Court of Appeals of Illinois, First District, First Division

June 1, 2015

WELLS FARGO BANK, N.A., Plaintiff-Appellee,
BERNADETTE DILLARD SIMPSON, Defendant-Appellant (Unknown Heirs and Legatees of Paula Dillard, Deceased; Unknown Owners and Nonrecord Claimants; Gerald Nordgren as Personal Representative for Paula Dillard, Deceased, Defendants)

Modified upon Denial of Rehearing: August 3, 2015.

Appeal from the Circuit Court of Cook County. No. 11 CH 36741. Honorable Alfred M. Swanson, Jr., Judge Presiding.


For APPELLANT: David J. Piell, Esq., Buffalo Grove, IL.

For APPELLEE: Kerry Walsh, of counsel, Fidelity National Law Group, Chicago, IL.

DELORT, PRESIDING JUSTICE delivered the judgment of the court, with opinion. Justices Connors and Harris concurred in the judgment and opinion.



[¶1] This case presents two questions regarding property law. The first issue involves the rights of heirs of deceased mortgagors under consumer-oriented mortgage foreclosure loss mitigation programs pursuant to our supreme court's ruling in ABN AMRO Mortgage Group, Inc. v. McGahan, 237 Ill.2d 526, 931 N.E.2d 1190, 342 Ill.Dec. 7 (2010), a case which precipitated the adoption of Illinois Supreme Court Rule 113 (Ill. S.Ct. R. 113 (eff. May 1, 2013)). The second is a quirky deed recording issue which has vexed title examiners, real estate lawyers, and courts since time immemorial. It involves the lien priority of a mortgagee when its mortgagor executes successive deeds to different grantees, but then records them out of chronological order.

[¶2] Paula Dillard purchased a home located in Buffalo Grove, Illinois in 1991. She died in 2008. In 2011, her mortgage lender filed this foreclosure lawsuit because the loan was delinquent. The lawsuit was eventually amended to name Dillard's granddaughter, Bernadette Dillard Simpson, as a defendant. Simpson claimed that ownership of the home had passed to her on Dillard's death. Simpson filed an answer to the amended complaint, but she failed to respond to the lender's summary judgment motion and lost the case. She tried to undo the resulting foreclosure by filing several motions to vacate and challenging the sale of the property at the judicial sale. We agree with the circuit court that she has provided an insufficient basis to vacate the foreclosure or invalidate the sale, and therefore affirm.

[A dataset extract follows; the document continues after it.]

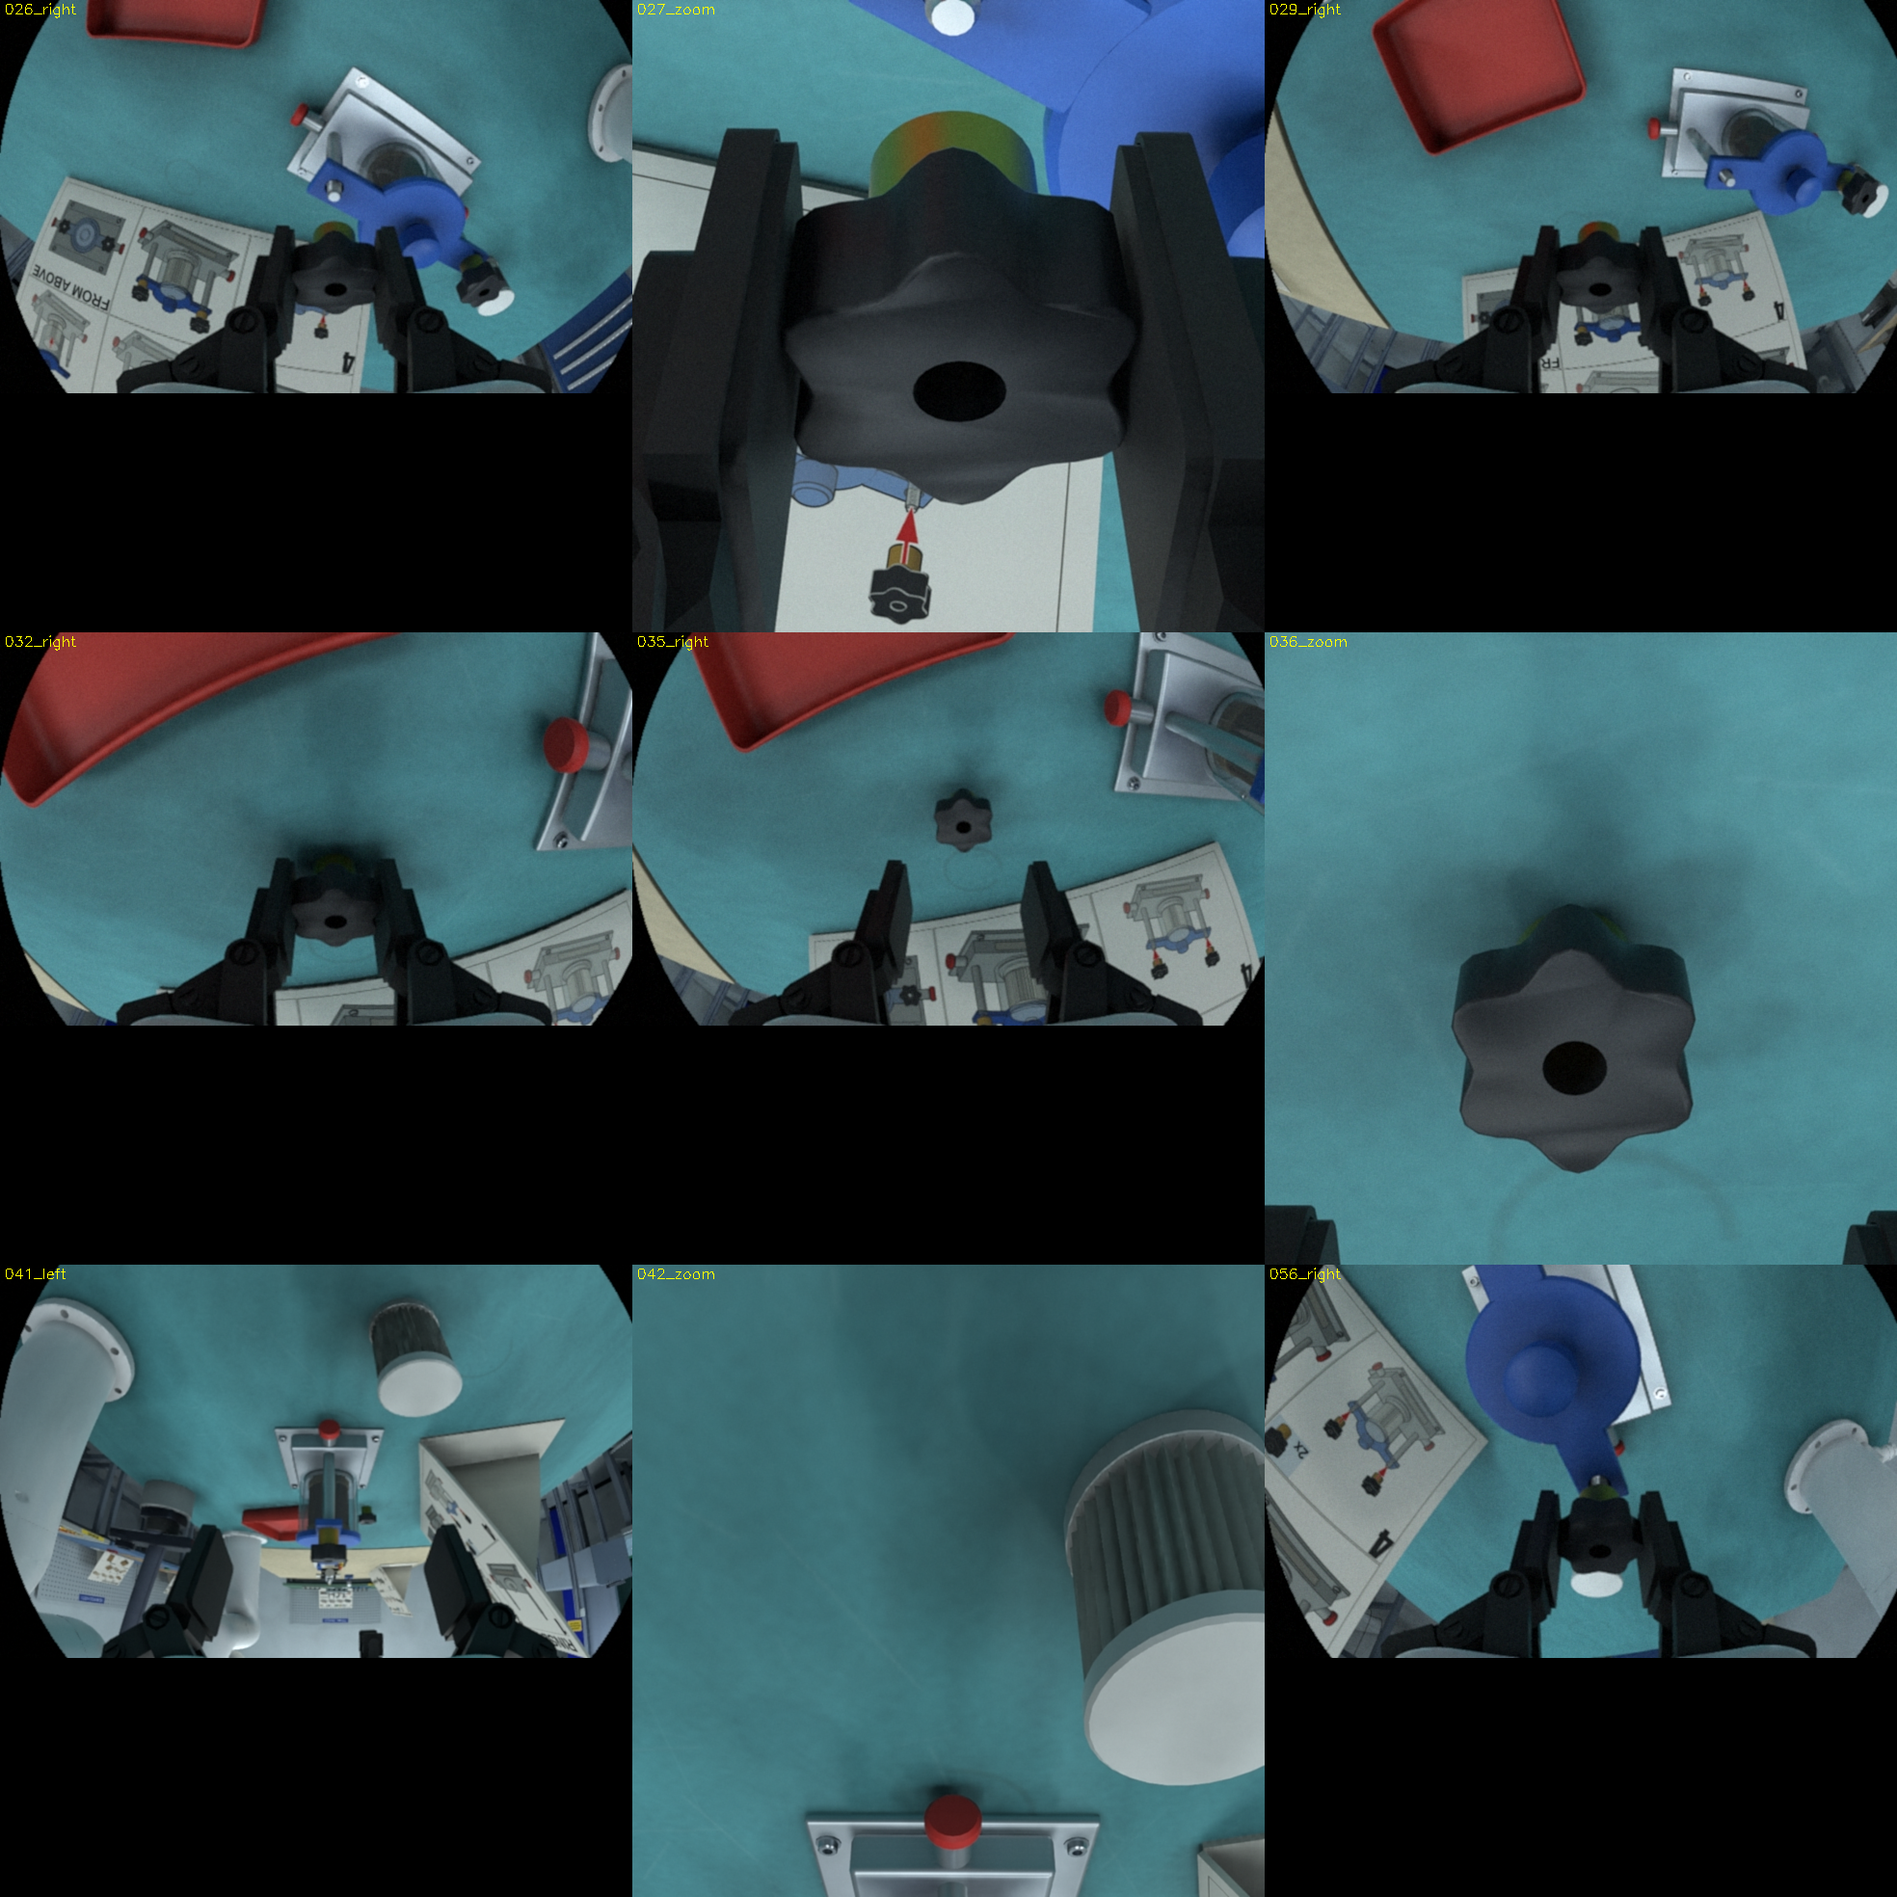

[¶4] In the 17 years between 1991 and her death in 2008, Dillard executed no less than 10 successive mortgages with various lenders.[1] The chain of title reveals that each mortgage, except the last one involved in this case, was released at or about the time the next was executed, indicating that the 10 mortgages represented a continuous series of refinancings. In 2003, a few months after executing the seventh mortgage in her individual capacity, she deeded the property into a trust wherein she was named as the trustee, apparently as part of an estate plan.

[¶5] Although this case involves the foreclosure of Dillard's tenth mortgage, her actions around the time she signed the eighth mortgage in 2004 frame the issues before us. Simpson argues that an out-of-order recording happened through no fault of her own, but rather by a sluggish lender or title company. The record, however, does not reveal whether Dillard personally undertook these actions, or whether they were done by someone else on her behalf or at her direction. For simplicity of expression only, we attribute them all to her. We also follow the presumption that Dillard (personally or as trustee) executed and delivered the deeds to the respective grantees on the dates shown on the face of the deeds. Calligan v. Calligan, 259 Ill. 52, 59, 102 N.E. 247 (1913) (in the absence of proof to the contrary, the presumption is that a deed was executed and delivered on the day it is dated); Berigan v. Berrigan, 413 Ill. 204, 214, 108 N.E.2d 438 (1952) (applying Calligan ).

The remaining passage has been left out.